Show $p$ prime s.t. $p \not\equiv 1 \mod 3$ is represented by the binary quadratic equation.

Question

I am working on the following question:

Let $p>3$ be a prime such that $p \not\equiv 1 \mod 3$. Show that $p$ is not represented by the binary quadratic equation $f(x, y) = x^2 + xy + y^2$.

I would appreciate any help.

Answer 1

If $p > 3$ is prime and not $1 \bmod 3$, it must be $2 \bmod 3$.

On the other hand, $f(x, y) = (x - y)^2 + 3xy \equiv 0, 1 \pmod 3$ since a square must be $0$ or $1 \bmod 3$.

Answer 2

Remember that you can just add up mods.

If $x \equiv 1 \bmod 3$ and $y \equiv 1 \bmod 3$, then $x^2 + xy + y^2 \equiv 0 \bmod 3$.

If $x \equiv 1 \bmod 3$ and $y \equiv 2 \bmod 3$, then $x^2 + xy + y^2 \equiv 1 \bmod 3$.

If $x \equiv 1 \bmod 3$ and $y \equiv 0 \bmod 3$, then $x^2 + xy + y^2 \equiv 1 \bmod 3$.

If $x \equiv 2 \bmod 3$ and $y \equiv 2 \bmod 3$, then $x^2 + xy + y^2 \equiv 0 \bmod 3$.
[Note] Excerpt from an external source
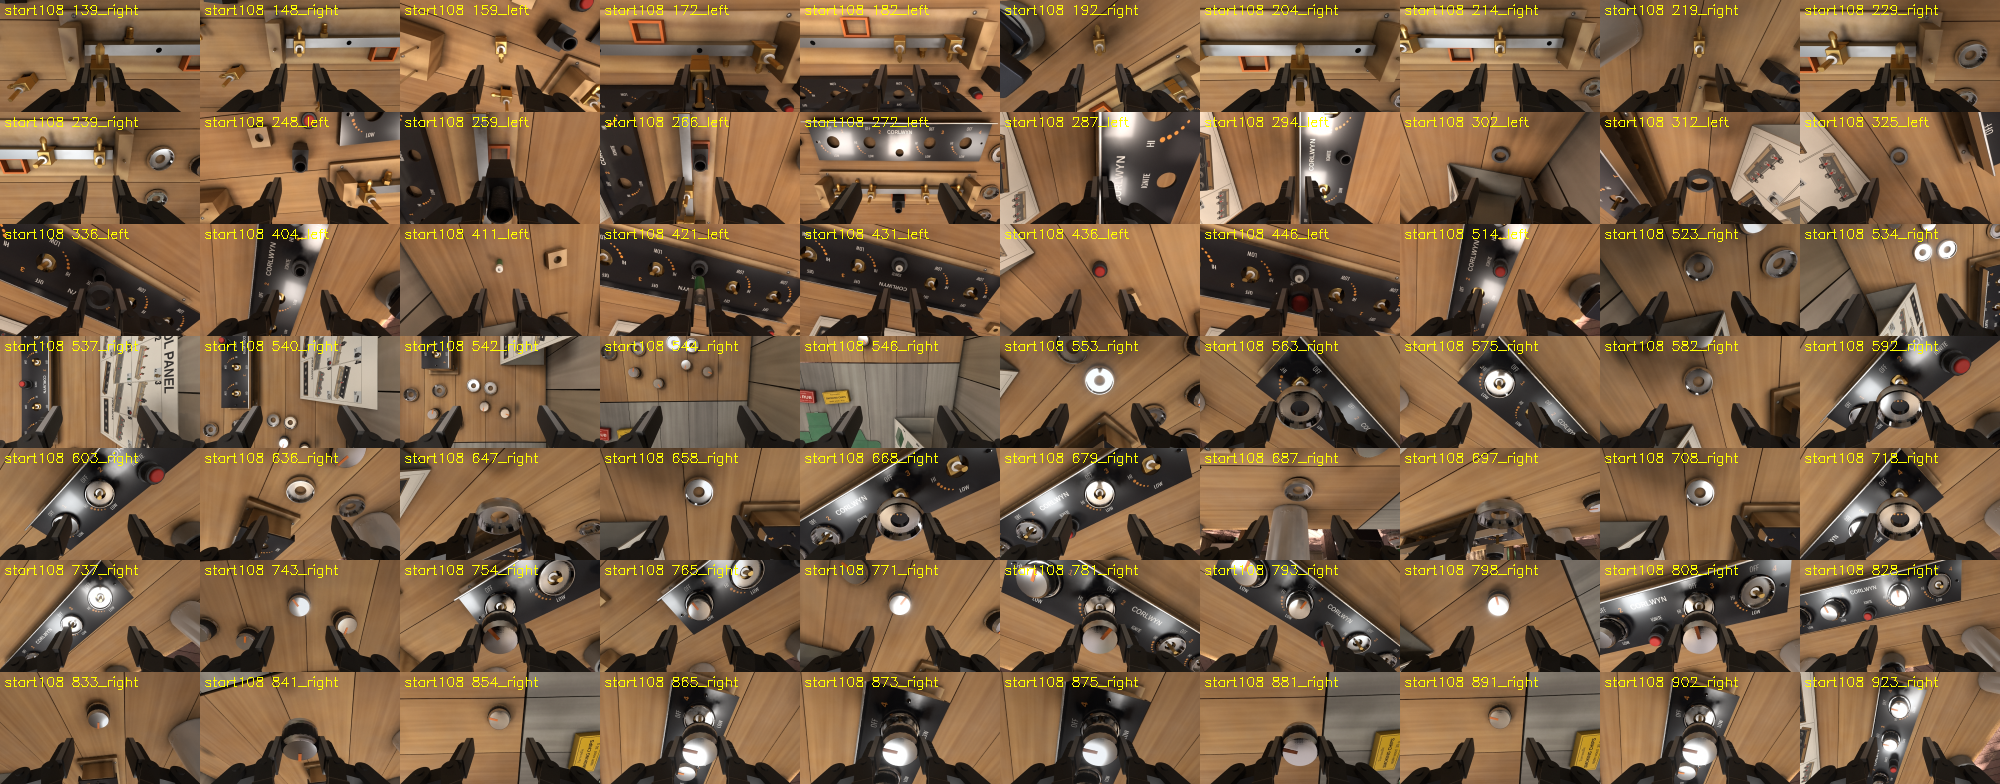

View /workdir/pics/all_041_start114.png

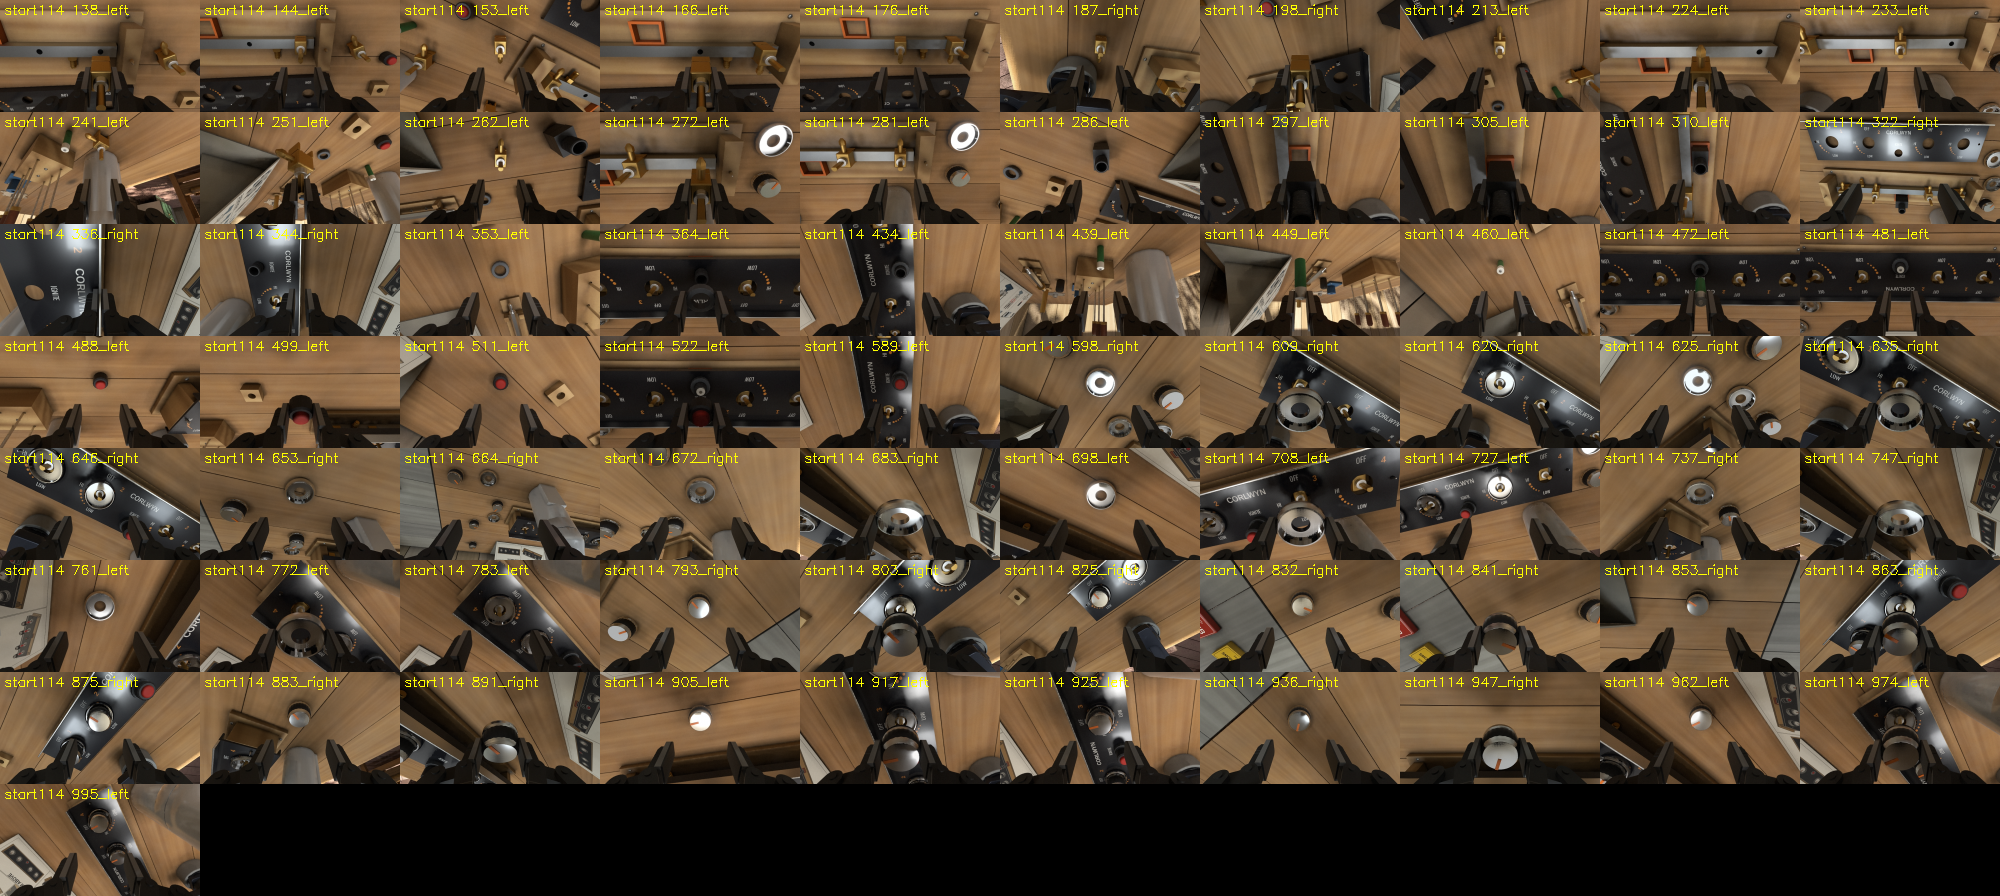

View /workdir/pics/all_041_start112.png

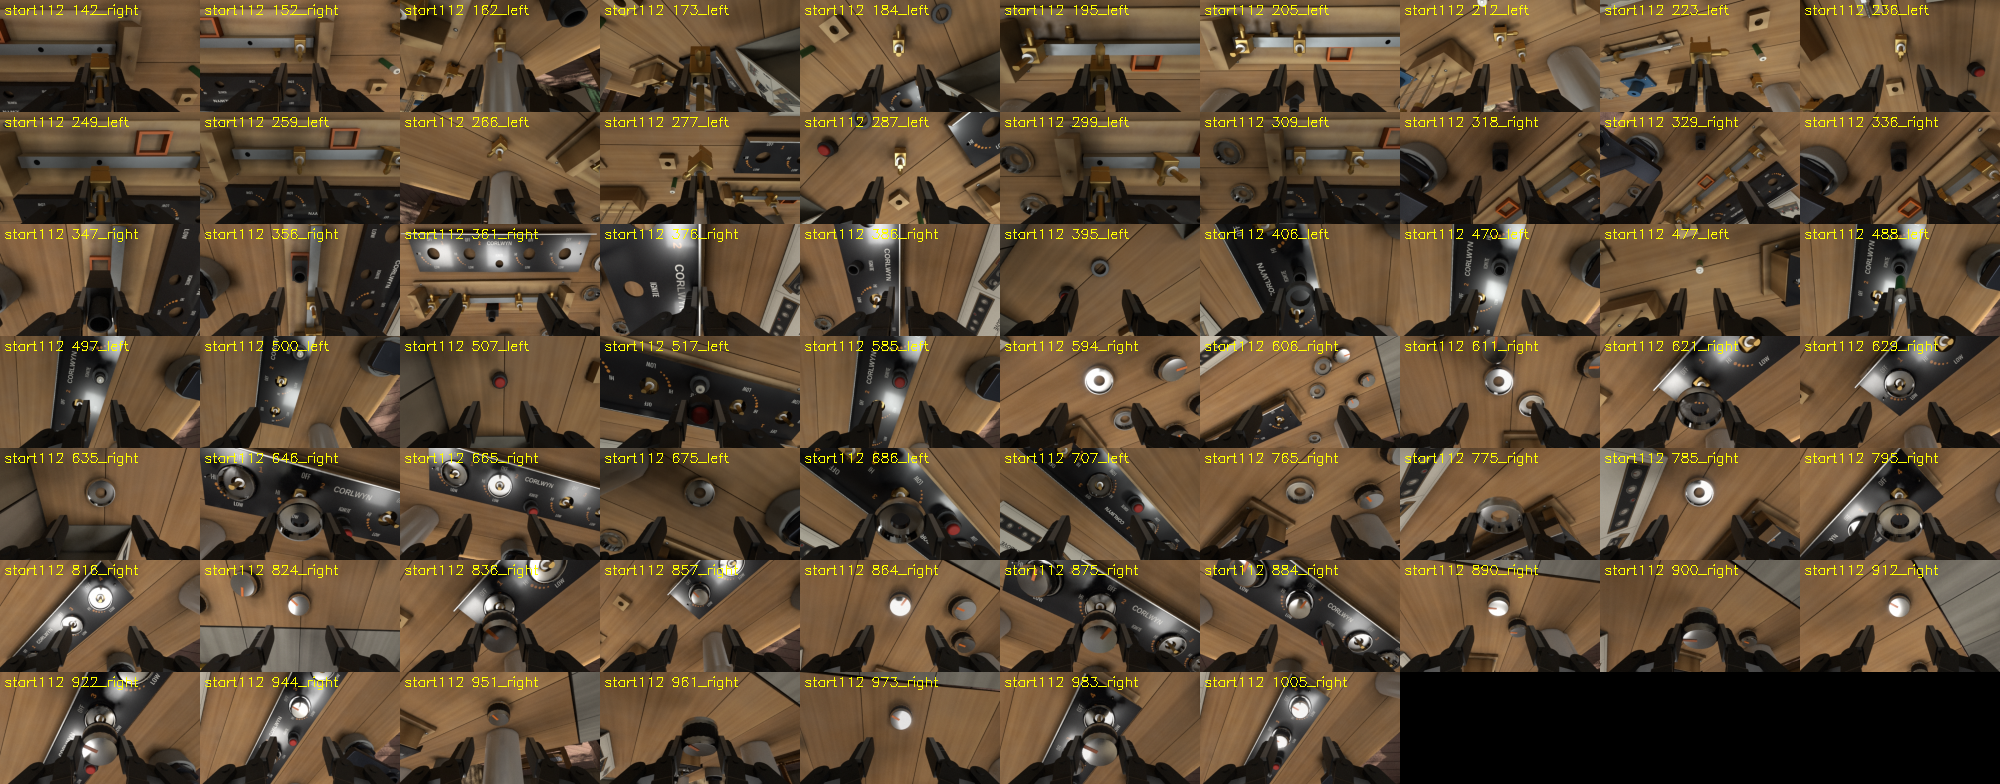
Obviously we needn't worry about both $x$ and $y$ satisfying $0 \mod 3$, and as for the other possibilities with $x$ and $y$ switched, we can ignore them "without any loss of generality."

Since $x^2 + xy + y^2 \equiv 2 \bmod 3$ is impossible, no $p \equiv 2 \bmod 3$ can be represented by it.